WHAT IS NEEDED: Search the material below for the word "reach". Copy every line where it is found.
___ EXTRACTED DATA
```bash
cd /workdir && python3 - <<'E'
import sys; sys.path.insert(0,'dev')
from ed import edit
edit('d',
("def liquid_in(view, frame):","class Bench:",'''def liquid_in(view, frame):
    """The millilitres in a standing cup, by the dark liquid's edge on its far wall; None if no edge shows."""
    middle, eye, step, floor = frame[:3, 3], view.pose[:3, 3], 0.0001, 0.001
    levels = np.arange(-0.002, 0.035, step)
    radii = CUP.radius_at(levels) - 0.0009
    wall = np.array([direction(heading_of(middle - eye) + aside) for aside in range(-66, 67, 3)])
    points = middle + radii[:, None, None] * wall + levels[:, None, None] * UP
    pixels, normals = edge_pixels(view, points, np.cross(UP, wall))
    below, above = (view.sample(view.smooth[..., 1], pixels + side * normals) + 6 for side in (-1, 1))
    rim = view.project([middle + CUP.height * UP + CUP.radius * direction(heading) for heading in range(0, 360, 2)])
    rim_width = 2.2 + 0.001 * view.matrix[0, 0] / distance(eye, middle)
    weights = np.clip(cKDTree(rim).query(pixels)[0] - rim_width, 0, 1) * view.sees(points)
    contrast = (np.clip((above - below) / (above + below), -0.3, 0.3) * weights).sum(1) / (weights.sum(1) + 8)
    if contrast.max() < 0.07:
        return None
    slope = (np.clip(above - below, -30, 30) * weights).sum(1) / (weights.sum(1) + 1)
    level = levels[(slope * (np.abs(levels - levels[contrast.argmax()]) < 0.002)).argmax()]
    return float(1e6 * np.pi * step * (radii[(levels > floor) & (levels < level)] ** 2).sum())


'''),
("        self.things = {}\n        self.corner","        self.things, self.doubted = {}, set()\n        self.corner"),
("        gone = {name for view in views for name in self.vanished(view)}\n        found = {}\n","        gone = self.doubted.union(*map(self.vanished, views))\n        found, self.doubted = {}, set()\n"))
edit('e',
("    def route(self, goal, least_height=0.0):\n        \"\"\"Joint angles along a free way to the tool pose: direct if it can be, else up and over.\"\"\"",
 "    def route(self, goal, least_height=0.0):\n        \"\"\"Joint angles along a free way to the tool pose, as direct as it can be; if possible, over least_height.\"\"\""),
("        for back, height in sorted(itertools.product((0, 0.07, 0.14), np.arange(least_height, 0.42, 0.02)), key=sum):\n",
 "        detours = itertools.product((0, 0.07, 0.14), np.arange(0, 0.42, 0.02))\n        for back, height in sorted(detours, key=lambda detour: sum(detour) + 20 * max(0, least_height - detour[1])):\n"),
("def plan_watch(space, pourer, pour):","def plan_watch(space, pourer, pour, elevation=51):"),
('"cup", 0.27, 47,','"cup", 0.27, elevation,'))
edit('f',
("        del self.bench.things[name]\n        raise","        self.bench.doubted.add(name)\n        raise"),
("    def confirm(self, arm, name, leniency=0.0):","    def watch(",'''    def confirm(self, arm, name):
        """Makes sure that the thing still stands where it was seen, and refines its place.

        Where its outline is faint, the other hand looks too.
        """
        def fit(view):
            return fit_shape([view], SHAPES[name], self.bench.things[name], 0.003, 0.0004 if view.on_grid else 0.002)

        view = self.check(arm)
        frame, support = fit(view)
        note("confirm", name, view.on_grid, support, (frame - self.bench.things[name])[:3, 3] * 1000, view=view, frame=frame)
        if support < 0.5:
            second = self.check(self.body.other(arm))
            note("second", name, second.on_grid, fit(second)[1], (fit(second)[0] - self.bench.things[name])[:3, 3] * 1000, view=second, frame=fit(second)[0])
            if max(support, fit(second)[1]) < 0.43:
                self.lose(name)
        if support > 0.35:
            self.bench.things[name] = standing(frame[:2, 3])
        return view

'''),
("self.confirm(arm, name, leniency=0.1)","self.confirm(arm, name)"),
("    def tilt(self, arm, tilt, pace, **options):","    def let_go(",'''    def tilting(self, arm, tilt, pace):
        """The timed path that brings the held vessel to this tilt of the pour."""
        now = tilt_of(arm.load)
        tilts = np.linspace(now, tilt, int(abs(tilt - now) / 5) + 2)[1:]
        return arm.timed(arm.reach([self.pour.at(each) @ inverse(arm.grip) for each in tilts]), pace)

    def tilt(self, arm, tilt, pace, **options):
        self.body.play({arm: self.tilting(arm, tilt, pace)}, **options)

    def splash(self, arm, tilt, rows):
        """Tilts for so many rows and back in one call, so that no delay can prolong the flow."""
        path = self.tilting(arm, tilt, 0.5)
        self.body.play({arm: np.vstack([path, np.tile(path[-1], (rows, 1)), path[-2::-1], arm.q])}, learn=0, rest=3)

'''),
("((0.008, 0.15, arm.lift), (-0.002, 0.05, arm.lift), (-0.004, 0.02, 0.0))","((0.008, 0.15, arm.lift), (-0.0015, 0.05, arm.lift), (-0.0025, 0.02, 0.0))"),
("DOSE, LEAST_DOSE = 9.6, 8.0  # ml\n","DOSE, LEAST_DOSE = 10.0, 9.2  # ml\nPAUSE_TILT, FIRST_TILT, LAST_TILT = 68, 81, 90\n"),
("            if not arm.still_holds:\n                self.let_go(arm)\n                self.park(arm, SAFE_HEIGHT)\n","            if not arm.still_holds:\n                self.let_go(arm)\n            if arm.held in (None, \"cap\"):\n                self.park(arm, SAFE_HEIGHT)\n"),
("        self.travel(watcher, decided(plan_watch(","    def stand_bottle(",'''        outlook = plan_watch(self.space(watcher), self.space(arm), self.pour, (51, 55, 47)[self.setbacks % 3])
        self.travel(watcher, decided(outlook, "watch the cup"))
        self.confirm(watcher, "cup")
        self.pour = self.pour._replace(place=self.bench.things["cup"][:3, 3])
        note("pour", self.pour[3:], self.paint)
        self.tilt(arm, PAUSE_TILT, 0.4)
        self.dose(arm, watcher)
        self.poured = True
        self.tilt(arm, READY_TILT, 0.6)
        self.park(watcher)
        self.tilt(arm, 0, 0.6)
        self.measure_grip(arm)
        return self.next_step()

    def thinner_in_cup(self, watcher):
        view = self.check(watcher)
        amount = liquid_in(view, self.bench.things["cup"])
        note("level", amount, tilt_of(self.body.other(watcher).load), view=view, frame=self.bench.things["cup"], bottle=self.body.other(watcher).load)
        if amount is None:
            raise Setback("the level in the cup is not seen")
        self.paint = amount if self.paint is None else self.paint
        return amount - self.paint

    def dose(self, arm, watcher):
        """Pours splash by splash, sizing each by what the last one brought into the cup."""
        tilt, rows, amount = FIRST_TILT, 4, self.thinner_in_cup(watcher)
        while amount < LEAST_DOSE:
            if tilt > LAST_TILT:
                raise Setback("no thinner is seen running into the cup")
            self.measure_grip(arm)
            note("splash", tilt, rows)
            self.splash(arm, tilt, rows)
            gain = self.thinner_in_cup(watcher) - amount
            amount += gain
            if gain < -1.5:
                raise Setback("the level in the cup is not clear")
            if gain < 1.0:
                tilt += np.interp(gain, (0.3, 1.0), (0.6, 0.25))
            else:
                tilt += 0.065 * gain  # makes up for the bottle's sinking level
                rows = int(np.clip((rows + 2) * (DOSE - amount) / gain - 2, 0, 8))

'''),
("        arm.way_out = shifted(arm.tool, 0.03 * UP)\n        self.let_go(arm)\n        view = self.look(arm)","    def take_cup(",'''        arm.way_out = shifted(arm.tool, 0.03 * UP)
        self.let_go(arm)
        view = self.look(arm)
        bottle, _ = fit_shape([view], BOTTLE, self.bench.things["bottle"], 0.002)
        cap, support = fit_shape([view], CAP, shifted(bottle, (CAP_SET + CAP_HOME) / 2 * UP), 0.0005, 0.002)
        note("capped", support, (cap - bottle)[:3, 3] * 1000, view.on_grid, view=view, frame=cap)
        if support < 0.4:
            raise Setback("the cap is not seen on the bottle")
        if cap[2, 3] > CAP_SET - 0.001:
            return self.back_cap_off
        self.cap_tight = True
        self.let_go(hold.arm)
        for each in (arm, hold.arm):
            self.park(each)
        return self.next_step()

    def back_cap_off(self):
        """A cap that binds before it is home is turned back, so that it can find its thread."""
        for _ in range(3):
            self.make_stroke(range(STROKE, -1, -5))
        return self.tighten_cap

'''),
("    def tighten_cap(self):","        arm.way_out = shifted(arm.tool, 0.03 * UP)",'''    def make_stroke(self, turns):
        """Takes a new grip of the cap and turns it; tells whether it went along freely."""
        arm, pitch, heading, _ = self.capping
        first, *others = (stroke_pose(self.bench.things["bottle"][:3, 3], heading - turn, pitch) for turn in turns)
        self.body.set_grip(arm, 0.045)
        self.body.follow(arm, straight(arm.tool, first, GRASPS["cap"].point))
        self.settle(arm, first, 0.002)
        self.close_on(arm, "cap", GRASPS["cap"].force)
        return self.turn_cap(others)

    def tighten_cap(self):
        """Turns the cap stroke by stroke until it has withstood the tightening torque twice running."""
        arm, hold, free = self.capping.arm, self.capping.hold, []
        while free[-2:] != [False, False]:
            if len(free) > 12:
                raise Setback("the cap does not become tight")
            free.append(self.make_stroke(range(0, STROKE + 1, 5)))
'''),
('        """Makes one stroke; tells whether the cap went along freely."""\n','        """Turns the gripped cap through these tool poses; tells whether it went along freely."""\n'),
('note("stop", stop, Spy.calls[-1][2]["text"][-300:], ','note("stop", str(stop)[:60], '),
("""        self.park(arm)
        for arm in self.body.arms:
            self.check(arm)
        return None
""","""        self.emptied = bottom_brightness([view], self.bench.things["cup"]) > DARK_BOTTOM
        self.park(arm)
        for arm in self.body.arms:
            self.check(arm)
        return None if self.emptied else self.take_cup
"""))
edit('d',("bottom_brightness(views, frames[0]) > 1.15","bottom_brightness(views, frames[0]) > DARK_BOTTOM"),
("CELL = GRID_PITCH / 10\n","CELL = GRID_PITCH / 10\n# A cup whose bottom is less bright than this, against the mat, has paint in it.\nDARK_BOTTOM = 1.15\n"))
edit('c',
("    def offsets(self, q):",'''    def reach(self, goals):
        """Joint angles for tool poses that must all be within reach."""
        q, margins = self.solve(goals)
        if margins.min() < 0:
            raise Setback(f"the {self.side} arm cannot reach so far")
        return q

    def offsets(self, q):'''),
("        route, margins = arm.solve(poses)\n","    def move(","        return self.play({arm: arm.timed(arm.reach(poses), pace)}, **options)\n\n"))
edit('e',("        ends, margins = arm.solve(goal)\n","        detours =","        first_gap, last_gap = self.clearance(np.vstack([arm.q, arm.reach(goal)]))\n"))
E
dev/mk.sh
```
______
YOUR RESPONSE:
        return arm.timed(arm.reach([self.pour.at(each) @ inverse(arm.grip) for each in tilts]), pace)
("    def offsets(self, q):",'''    def reach(self, goals):
        """Joint angles for tool poses that must all be within reach."""
            raise Setback(f"the {self.side} arm cannot reach so far")
("        route, margins = arm.solve(poses)\n","    def move(","        return self.play({arm: arm.timed(arm.reach(poses), pace)}, **options)\n\n"))
edit('e',("        ends, margins = arm.solve(goal)\n","        detours =","        first_gap, last_gap = self.clearance(np.vstack([arm.q, arm.reach(goal)]))\n"))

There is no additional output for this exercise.